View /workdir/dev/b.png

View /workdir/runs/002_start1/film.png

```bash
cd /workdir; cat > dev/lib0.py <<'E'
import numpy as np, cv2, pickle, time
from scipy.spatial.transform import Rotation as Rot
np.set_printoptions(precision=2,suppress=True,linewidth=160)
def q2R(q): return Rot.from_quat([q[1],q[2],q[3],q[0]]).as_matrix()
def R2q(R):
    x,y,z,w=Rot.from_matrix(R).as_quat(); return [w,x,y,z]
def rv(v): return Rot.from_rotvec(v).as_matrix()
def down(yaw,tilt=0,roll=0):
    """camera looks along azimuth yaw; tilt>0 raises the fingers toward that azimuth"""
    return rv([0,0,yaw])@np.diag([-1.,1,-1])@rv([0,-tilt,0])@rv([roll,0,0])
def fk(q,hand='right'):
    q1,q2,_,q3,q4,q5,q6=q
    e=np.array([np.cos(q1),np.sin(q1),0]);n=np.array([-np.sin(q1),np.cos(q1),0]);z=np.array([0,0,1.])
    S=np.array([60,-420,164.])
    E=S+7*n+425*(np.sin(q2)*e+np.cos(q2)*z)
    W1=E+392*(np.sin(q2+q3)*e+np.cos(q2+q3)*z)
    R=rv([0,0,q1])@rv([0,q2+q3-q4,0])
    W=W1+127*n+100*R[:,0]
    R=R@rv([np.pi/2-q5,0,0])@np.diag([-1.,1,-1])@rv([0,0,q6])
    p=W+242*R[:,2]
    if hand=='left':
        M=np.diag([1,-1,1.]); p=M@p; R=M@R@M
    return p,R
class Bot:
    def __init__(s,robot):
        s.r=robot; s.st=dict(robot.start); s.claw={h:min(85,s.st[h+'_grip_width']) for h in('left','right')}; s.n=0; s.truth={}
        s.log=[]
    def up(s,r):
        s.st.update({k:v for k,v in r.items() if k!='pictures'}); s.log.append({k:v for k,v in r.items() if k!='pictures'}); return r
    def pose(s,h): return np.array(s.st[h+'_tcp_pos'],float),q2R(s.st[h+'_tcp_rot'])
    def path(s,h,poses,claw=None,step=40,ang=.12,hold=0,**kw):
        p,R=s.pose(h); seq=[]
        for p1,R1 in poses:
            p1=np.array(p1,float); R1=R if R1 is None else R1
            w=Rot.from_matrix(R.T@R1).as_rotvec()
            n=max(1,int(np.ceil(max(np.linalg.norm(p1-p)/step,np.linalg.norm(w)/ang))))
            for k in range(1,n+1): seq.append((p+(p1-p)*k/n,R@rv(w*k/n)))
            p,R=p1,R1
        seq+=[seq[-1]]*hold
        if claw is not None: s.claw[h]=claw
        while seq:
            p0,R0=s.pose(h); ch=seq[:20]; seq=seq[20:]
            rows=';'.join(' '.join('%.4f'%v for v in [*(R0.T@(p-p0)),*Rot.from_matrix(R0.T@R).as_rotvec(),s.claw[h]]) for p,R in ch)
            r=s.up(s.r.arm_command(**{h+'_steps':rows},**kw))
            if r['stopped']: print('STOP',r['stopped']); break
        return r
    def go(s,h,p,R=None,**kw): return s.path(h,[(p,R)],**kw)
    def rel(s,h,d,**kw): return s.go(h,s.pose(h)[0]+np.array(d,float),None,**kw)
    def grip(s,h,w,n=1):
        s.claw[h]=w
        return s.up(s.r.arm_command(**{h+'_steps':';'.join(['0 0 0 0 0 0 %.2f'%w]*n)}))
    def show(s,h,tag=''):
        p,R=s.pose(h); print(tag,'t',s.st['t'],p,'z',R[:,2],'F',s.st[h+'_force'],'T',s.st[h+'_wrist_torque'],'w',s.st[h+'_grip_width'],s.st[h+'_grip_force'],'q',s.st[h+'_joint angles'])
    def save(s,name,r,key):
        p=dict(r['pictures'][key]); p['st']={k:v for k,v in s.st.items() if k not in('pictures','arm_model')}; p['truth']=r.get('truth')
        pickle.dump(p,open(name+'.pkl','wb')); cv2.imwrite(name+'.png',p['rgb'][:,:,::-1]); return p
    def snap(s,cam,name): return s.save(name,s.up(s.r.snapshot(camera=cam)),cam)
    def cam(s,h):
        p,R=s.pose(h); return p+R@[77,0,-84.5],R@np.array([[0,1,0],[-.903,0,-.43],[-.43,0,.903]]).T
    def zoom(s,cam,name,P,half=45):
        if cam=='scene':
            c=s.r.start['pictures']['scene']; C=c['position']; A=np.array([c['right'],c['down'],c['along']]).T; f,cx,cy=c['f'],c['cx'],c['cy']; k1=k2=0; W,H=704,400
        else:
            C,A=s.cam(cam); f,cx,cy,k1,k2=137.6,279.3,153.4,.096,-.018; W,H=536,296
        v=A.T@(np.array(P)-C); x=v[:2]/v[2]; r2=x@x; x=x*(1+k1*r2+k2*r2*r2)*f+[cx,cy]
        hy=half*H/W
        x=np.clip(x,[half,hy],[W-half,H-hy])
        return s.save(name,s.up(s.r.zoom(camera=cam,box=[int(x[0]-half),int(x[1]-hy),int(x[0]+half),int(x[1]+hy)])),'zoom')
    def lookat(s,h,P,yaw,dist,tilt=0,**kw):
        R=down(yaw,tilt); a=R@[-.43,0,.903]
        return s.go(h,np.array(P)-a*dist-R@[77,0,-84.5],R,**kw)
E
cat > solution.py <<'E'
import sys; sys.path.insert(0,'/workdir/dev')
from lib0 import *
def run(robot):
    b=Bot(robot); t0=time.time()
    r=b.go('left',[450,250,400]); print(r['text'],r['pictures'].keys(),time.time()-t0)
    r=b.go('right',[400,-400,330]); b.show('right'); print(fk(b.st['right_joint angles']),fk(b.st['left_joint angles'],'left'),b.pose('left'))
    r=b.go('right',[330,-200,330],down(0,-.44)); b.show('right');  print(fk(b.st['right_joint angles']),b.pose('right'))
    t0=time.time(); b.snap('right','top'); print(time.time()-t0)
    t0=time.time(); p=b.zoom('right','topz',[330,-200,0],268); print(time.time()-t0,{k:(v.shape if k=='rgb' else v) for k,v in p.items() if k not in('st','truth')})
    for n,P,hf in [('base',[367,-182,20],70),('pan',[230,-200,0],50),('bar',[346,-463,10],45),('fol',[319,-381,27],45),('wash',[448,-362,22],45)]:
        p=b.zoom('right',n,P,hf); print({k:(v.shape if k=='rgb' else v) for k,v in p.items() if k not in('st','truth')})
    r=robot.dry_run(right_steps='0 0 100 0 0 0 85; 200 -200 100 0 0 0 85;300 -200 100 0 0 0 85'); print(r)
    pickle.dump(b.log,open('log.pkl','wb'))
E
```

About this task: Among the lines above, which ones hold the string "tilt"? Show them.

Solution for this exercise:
def down(yaw,tilt=0,roll=0):
    """camera looks along azimuth yaw; tilt>0 raises the fingers toward that azimuth"""
    return rv([0,0,yaw])@np.diag([-1.,1,-1])@rv([0,-tilt,0])@rv([roll,0,0])
    def lookat(s,h,P,yaw,dist,tilt=0,**kw):
        R=down(yaw,tilt); a=R@[-.43,0,.903]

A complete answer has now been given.